Canon vs Fuji: R5 Fail

Last summer, I thought to upgrade from the Fuji X-T4 to the Canon R5.

It didn’t last long.

I spent ages poring over specs sheets online, checking image quality, etc.

As a geek interested in various forms of nature photography (closeup, landscape and astrophotography), for over a decade I’ve made a habit of shooting more than one RAW per output image. Whether the scene in front of me benefits from simply average-stacking, HDR, focus-stacking, pixel-shift or panorama, the more data captured at source, the better an image can be produced and the more future-proof it is against further revisiting, potentially years down the line.

Given that I do a lot of my photography during weekend hikes around the countryside, in any given day I’m likely switching between these drive modes on a regular basis as I react to what’s in front of me.

This is where the Canon R5 falls down. For all that the specs suggest it might be a “perfect” camera for landscape, in reality it’s anything but. I found are three areas of major fault that nobody in any “review” seems to have noticed:

  1. The electronic shutter is arbitrarily limited to no longer than 0.5s shutter speed. This renders it impossible to make a focus-stack where the individual frames are any longer than that – so loch-shore landscapes are out. I contacted Canon Support about this and they said they had no plans to fix it.
  2. The 14-bit read-out is only available in burst modes slower than H+; in that mode it drops to 13-bit, potentially making images noisier.
  3. Switching between focus-stacking and exposure-bracketing is a massive pain in the backside. I had to use the My Menu to bring the two drive-modes closer; even so, switching between the two requires entering whichever is enabled, disabling it, going into the other, enabling it and checking the parameters. You can’t store either of these drive modes as an aspect of a custom user mode. If nothing else, it slows me down in the field.
  4. Canon’s attitude – corporate “Big Photo”(TM) – where the EF lens mount is well established, the RF mount is relatively immature and they used patents to stop third-party manufacturers producing RF lenses to protect their profits. Legally fine, but doesn’t sit well with me as playing nice.

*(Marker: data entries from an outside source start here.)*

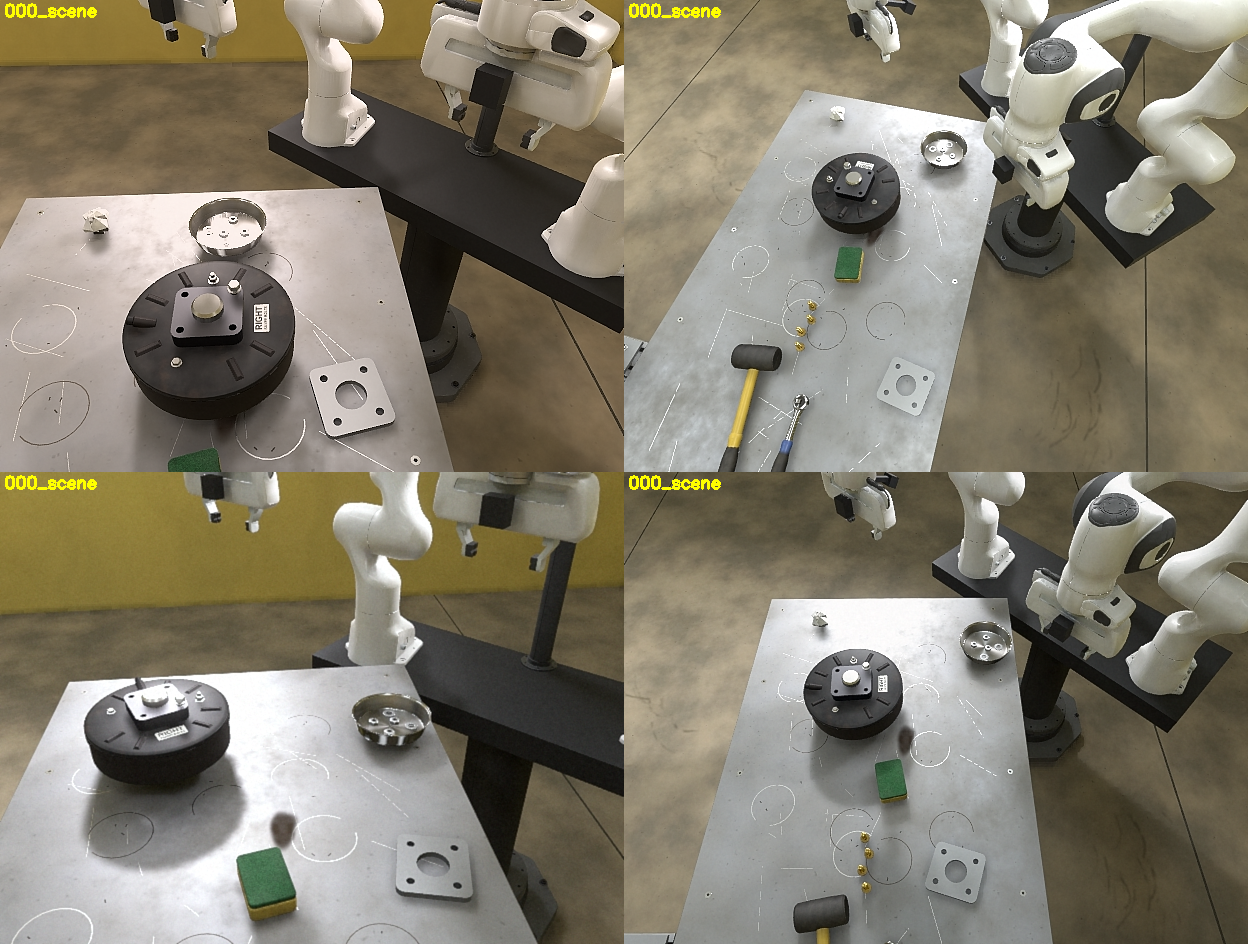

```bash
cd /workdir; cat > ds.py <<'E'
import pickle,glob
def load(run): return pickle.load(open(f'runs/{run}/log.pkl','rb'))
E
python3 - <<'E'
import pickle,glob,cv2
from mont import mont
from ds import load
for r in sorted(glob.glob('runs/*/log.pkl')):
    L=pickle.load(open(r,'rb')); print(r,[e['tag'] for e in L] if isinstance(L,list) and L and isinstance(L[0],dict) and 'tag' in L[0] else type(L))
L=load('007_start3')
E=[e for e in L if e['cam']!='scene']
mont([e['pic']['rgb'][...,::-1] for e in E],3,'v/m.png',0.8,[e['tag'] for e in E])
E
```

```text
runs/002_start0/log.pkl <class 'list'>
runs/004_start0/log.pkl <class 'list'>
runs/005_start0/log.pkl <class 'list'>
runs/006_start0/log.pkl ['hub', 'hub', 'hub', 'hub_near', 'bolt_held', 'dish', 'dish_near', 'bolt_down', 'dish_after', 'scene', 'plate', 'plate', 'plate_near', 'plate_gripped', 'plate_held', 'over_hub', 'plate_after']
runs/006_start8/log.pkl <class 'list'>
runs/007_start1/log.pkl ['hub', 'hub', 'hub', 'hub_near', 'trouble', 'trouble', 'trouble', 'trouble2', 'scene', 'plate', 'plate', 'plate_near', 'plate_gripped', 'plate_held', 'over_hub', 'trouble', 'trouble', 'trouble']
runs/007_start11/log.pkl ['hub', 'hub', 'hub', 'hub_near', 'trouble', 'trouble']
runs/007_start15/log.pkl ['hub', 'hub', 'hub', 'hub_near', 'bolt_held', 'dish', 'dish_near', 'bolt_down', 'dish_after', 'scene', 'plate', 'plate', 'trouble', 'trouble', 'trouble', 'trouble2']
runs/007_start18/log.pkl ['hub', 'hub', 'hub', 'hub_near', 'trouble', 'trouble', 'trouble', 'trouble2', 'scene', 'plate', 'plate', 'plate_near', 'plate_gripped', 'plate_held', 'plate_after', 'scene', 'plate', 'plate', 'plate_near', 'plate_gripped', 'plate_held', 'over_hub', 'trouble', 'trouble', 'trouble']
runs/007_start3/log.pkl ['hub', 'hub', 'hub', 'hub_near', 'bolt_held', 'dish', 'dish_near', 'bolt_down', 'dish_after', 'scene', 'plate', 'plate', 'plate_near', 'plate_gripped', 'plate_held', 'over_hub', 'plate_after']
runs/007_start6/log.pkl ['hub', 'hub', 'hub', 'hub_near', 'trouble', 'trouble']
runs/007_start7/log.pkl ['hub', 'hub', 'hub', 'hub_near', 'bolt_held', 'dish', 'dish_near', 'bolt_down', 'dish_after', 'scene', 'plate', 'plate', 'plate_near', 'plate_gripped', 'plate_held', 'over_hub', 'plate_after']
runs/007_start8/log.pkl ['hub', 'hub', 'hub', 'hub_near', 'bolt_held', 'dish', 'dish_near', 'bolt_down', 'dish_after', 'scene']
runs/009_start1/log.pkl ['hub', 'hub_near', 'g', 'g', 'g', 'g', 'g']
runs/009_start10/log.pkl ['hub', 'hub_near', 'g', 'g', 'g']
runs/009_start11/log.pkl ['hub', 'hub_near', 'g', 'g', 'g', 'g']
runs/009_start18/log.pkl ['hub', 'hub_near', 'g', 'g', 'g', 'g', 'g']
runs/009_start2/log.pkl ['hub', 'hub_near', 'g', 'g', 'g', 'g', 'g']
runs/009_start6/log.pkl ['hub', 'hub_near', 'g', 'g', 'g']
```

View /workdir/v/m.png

I got a few good photos out of it, but the above loomed too large, destroyed my enthusiasm for it – big regret.

So I sold it after only a few months.

Fuji brought out the X-H2 while I wasn’t looking and it is far better suited to my taste.

  1. I know Fuji users tend to like the rangefinder-style exposure controls, but this has sensible PASM controls that allow storing actually useful combinations of settings in my 7 custom modes. (C1 = walk-around aperture-priority starting from f/5.6, auto ISO, colour, AEB; C2 = serious tripod-using landscape in manual mode, base ISO, 1s for long exposures, b&w preview, pixel-shift, …)
  2. 40MP is a major leap forward in APS-C sensors. It goes without saying that it’s 14-bit in any drive mode.
  3. In a first for Fuji, it supports pixel-shift
  4. The drive-modes are a button-push away – all of them including in-camera HDR, bracketing, focus-stacking and pixel-shift – and can be saved as part of a custom user mode.
  5. Long exposures are timed up to 15 minutes! No need for Bulb mode!
  6. The more I use the camera, the more I appreciate little things that show how well thought-out it is – memorably, where other cameras – Sony! – have a USB-C slot for power, transfer and remote control, the Fuji X-H2 has the USB-C slot for the first two but remote cable release is a micro-jack socket on the other side of the camera. So for astrophotography on a star-tracker, it’s an absolute beast – external powerbank coming in, shutter triggering automatically and pixel-shift as a form of dithering on 1-minute sub-exposures, it doesn’t get any better.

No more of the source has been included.